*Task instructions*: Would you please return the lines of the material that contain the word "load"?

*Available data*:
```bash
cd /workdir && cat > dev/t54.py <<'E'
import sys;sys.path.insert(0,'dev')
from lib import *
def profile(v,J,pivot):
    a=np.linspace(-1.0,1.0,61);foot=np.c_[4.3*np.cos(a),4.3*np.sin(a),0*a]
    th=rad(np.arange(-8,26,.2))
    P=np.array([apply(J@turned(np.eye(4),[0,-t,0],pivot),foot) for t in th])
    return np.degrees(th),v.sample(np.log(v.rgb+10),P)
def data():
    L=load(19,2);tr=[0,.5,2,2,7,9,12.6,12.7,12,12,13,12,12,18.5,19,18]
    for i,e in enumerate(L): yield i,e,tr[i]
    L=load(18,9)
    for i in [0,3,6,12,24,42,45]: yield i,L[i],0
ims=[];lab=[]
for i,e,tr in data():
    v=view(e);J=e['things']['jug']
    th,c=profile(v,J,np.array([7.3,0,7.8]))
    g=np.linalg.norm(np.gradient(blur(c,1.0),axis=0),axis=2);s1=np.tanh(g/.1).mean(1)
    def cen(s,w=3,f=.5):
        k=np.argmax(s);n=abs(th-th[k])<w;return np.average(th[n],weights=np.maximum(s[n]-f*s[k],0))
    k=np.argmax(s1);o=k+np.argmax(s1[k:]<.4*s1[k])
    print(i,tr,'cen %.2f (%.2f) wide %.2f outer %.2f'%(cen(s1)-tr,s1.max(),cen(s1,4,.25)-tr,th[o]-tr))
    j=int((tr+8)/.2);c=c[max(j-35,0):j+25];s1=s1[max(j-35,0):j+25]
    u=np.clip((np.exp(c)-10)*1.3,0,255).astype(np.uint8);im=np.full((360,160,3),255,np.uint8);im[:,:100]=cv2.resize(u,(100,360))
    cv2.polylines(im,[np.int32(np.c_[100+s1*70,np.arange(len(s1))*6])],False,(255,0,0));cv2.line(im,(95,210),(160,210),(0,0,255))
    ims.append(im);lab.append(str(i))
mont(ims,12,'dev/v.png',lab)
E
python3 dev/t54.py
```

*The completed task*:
    L=load(19,2);tr=[0,.5,2,2,7,9,12.6,12.7,12,12,13,12,12,18.5,19,18]
    L=load(18,9)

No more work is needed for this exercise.